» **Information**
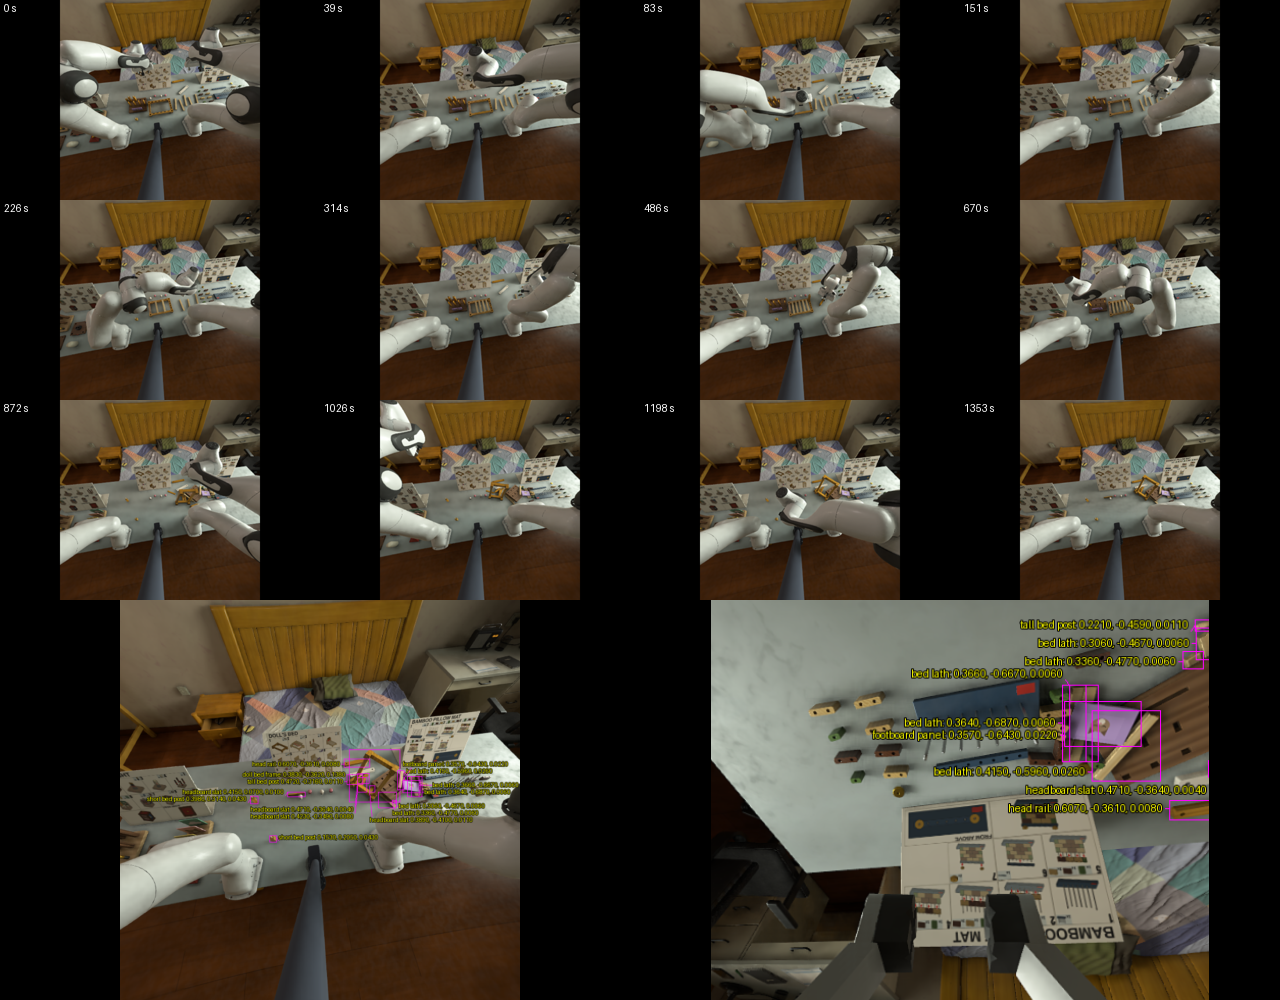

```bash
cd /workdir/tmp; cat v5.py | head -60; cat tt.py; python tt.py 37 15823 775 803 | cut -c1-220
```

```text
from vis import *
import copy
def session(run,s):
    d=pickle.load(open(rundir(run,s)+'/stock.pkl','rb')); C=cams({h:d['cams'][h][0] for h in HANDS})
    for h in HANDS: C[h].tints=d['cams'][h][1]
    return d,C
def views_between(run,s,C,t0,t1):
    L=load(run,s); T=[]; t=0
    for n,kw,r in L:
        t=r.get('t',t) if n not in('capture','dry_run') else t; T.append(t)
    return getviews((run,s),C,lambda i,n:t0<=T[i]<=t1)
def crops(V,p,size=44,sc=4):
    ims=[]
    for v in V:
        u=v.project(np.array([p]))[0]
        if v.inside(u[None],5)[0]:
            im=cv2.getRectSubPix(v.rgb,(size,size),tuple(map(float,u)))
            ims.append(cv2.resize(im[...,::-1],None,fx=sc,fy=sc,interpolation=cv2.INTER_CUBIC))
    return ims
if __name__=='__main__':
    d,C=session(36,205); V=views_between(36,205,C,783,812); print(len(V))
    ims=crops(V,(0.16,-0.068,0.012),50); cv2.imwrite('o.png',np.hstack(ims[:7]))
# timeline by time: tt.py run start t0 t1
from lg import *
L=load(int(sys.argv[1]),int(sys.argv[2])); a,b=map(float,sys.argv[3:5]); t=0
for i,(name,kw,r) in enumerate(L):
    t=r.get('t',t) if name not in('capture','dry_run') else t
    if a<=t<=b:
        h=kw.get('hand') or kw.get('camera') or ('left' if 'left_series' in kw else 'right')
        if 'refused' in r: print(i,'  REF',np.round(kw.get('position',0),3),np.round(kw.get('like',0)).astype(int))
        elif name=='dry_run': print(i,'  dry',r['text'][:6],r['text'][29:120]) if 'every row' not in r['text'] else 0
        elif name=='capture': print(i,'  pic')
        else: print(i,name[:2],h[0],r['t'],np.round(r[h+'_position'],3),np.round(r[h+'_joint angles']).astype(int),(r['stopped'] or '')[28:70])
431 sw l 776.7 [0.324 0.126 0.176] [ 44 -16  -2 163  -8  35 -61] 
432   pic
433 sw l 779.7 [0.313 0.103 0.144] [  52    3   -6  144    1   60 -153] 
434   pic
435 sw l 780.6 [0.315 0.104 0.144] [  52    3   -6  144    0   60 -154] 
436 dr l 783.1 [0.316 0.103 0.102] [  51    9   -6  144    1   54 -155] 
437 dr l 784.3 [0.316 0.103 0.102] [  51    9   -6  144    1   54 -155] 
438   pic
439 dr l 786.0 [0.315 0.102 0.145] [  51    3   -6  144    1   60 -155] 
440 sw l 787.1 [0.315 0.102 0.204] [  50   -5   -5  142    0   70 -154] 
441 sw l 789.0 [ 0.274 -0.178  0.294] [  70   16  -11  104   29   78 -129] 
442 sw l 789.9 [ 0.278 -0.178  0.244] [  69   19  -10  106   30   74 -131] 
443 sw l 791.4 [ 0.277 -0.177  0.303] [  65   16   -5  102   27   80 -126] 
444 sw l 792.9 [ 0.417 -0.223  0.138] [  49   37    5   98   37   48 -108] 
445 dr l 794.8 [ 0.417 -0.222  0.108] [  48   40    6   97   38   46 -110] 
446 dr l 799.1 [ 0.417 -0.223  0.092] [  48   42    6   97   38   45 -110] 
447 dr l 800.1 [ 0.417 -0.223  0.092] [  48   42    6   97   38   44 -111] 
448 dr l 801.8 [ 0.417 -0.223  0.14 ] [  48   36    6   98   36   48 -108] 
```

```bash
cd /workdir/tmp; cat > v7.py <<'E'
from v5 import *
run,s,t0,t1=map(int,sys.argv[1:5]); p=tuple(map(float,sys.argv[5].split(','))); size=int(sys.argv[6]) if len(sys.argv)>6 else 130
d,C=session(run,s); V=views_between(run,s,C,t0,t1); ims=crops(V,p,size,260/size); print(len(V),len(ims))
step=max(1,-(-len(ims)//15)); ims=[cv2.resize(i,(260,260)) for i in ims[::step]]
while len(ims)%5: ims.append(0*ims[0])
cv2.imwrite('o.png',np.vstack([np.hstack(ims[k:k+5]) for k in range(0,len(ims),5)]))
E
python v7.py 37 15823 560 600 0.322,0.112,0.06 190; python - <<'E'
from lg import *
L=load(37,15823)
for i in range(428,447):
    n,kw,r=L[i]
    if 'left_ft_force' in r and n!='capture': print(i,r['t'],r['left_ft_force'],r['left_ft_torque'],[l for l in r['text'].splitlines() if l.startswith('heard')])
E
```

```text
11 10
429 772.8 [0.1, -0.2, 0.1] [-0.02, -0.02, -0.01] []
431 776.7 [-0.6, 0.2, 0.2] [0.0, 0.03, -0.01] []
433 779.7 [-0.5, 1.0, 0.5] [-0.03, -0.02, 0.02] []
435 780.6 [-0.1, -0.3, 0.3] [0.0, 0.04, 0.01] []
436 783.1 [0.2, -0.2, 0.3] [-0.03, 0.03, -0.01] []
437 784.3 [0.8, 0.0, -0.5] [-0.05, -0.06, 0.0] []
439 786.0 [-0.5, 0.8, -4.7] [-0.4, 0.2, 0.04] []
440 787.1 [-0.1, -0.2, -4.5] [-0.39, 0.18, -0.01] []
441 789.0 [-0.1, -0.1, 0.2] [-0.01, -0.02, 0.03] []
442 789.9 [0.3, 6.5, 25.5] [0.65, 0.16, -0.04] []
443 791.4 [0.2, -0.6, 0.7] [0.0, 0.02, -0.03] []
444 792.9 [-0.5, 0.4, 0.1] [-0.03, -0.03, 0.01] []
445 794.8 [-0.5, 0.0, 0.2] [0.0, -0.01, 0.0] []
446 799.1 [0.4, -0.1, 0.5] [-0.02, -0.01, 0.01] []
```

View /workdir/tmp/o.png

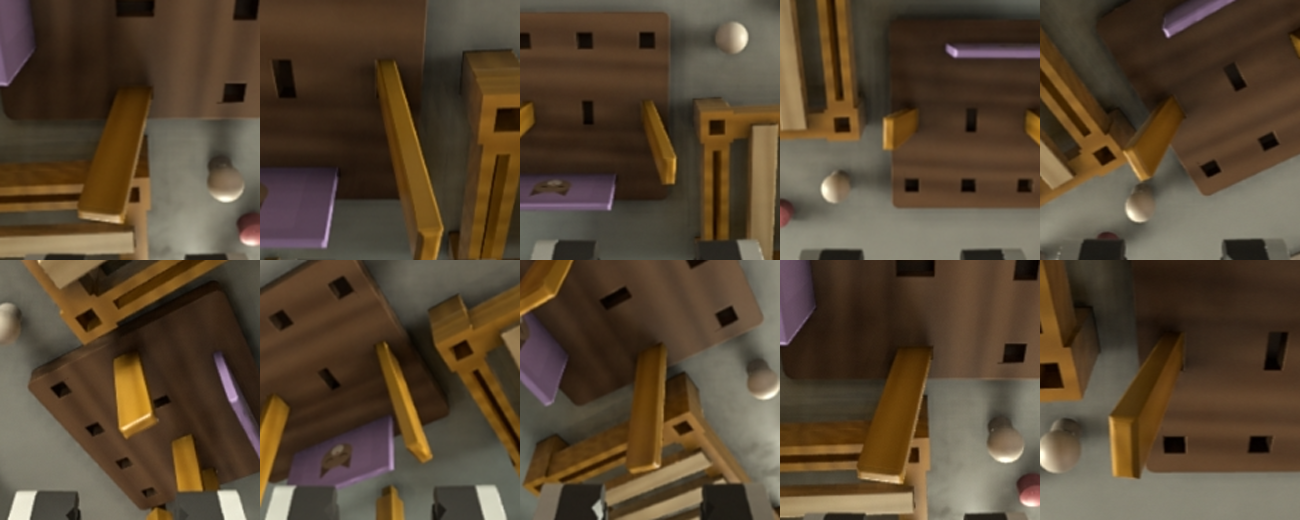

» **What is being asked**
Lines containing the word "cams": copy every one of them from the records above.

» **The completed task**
    d=pickle.load(open(rundir(run,s)+'/stock.pkl','rb')); C=cams({h:d['cams'][h][0] for h in HANDS})
    for h in HANDS: C[h].tints=d['cams'][h][1]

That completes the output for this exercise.